The regime has also ordered its diplomats and overseas businessmen not to use the Internet for fear of "ideological contamination" and to further strengthen the monitoring of each other, the source said.
In addition, the North has imposed tougher restrictions on the use of mobile phones to screen out information about the Middle East uprisings from the secretive state.
Any North Korean who wants to use mobile phones must be authorized by the security agency, and no privately-owned mobile phones may be brought into the country, the source said.
Foreigners residing in the North are also subject to tougher restrictions on the use of mobile phones, the source said. Pyongyang has already suspended the rental of mobile phones by the few foreign visitors since early this year when the Jasmine Revolution erupted in the Arab world.
Some 400,000 mobile phones are believed to be in use in North Korea with its 23 million population, using the lone network operated by the Egyptian Orascom Telecom Holding.
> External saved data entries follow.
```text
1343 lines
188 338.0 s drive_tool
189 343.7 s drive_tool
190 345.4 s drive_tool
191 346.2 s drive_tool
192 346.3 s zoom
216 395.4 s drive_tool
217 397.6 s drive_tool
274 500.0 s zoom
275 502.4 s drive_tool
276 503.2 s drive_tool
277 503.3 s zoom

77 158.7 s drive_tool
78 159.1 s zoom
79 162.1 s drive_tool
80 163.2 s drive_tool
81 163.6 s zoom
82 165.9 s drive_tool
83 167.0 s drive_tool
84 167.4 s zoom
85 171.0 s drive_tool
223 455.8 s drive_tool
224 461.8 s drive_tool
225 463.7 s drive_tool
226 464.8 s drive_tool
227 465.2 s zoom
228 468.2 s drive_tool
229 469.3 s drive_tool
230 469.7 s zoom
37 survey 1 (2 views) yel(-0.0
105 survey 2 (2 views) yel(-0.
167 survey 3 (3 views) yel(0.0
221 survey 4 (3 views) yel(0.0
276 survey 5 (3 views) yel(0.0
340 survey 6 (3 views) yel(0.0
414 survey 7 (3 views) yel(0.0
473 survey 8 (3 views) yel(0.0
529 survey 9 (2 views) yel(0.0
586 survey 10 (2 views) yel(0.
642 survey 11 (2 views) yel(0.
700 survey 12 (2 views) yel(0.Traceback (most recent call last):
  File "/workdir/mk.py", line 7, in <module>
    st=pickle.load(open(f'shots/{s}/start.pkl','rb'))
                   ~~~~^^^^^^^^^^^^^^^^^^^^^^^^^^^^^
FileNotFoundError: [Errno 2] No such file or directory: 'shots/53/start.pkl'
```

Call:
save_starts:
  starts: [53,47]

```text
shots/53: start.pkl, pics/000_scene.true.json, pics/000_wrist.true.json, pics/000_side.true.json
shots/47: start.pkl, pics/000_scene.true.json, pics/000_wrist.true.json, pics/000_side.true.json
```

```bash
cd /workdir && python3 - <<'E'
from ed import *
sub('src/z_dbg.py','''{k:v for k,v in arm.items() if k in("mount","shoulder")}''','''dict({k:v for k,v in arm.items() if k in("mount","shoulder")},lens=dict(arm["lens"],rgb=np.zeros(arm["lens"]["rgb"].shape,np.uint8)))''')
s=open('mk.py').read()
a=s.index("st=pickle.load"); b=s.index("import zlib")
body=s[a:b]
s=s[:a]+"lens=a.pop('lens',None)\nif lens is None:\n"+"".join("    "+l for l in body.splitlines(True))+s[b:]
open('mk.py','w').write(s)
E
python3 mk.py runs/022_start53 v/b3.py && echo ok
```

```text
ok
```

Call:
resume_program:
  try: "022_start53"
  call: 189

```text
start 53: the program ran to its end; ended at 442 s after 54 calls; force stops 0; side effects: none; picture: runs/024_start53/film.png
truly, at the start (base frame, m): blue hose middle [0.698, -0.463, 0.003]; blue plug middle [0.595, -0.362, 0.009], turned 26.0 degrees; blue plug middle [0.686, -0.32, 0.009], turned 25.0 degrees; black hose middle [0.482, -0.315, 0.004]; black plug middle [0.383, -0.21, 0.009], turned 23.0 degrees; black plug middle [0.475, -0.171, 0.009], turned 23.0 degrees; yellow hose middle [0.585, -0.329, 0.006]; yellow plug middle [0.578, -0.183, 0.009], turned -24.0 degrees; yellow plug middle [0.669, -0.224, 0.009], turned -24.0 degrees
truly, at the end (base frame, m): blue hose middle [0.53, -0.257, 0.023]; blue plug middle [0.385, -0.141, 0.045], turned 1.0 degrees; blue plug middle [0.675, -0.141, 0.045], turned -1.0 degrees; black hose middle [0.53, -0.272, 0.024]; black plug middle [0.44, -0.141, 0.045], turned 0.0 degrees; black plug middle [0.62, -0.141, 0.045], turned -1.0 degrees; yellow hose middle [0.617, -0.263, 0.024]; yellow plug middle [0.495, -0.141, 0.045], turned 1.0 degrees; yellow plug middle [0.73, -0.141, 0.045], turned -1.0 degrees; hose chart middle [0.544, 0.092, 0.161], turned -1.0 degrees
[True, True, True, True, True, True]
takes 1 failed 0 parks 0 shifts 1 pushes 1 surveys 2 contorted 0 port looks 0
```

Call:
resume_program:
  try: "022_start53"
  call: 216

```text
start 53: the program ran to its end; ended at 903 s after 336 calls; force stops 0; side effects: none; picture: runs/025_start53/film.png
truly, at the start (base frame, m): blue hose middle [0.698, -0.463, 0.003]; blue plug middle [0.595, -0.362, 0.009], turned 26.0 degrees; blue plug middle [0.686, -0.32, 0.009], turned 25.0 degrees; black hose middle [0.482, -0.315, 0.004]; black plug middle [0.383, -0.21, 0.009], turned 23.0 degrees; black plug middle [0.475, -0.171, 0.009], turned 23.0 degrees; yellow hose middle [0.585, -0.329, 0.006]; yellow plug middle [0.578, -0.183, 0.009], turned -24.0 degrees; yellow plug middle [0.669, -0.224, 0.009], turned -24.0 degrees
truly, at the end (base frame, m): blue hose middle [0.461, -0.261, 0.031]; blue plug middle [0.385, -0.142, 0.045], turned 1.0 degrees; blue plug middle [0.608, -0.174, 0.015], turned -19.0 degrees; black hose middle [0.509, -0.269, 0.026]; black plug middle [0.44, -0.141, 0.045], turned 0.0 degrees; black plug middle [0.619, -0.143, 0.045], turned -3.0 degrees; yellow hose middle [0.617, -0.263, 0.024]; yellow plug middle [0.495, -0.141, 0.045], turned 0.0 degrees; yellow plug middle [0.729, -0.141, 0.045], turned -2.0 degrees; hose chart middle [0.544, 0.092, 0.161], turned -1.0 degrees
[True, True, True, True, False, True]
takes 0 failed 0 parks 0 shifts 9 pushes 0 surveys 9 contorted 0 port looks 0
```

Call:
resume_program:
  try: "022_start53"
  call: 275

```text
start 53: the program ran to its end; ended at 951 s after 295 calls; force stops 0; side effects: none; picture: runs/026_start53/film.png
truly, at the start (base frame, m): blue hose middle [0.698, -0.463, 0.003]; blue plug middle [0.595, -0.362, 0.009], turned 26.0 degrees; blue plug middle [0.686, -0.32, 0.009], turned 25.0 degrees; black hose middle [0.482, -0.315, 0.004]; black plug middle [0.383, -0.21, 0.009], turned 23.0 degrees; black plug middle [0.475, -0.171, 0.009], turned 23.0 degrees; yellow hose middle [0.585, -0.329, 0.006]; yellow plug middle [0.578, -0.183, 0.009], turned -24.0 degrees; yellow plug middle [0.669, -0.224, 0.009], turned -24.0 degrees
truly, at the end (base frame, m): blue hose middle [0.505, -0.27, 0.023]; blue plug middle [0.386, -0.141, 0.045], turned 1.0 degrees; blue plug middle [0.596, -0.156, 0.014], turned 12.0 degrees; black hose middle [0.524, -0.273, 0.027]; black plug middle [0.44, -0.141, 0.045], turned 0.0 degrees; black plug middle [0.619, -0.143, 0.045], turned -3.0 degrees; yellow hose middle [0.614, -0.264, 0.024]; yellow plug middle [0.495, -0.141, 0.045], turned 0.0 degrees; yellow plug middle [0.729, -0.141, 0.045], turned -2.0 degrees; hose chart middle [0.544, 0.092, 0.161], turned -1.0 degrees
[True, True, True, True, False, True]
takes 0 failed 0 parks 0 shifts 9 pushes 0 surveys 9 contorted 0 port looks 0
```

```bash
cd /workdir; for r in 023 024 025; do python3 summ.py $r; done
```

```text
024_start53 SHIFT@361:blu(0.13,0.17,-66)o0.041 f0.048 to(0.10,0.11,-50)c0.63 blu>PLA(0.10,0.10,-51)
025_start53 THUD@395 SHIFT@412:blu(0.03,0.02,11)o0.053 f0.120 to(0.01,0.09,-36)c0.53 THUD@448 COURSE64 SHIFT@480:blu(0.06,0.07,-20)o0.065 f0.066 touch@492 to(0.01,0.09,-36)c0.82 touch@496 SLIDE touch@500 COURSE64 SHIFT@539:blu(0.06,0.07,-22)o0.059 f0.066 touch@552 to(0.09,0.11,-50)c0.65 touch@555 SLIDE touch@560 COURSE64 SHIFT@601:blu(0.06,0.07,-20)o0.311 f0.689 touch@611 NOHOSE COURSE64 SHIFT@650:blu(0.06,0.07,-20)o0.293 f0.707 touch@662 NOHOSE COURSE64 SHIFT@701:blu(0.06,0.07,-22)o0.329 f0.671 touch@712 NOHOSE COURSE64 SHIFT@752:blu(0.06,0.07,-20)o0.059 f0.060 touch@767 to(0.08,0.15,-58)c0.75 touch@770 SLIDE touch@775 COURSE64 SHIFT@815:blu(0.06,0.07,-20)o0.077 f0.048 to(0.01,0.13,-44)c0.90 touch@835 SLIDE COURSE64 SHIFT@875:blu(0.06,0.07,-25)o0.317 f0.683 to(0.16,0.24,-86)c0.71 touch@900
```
Orascom, which has provided mobile phone service in troubled countries from Tunisia to Iraq to Pakistan, launched a third-generation mobile network in North Korea in late 2008. In return for opening the mobile business, Orascom has provided funds and aid that help prop up the troubled Kim Jong-Il regime.
Defectors from the North said the mobile phones in the country cannot be used to spread information as they did in the Middle East and North Africa as only a few privileged elite who support the Kim Jong-Il regime are allowed to possess them.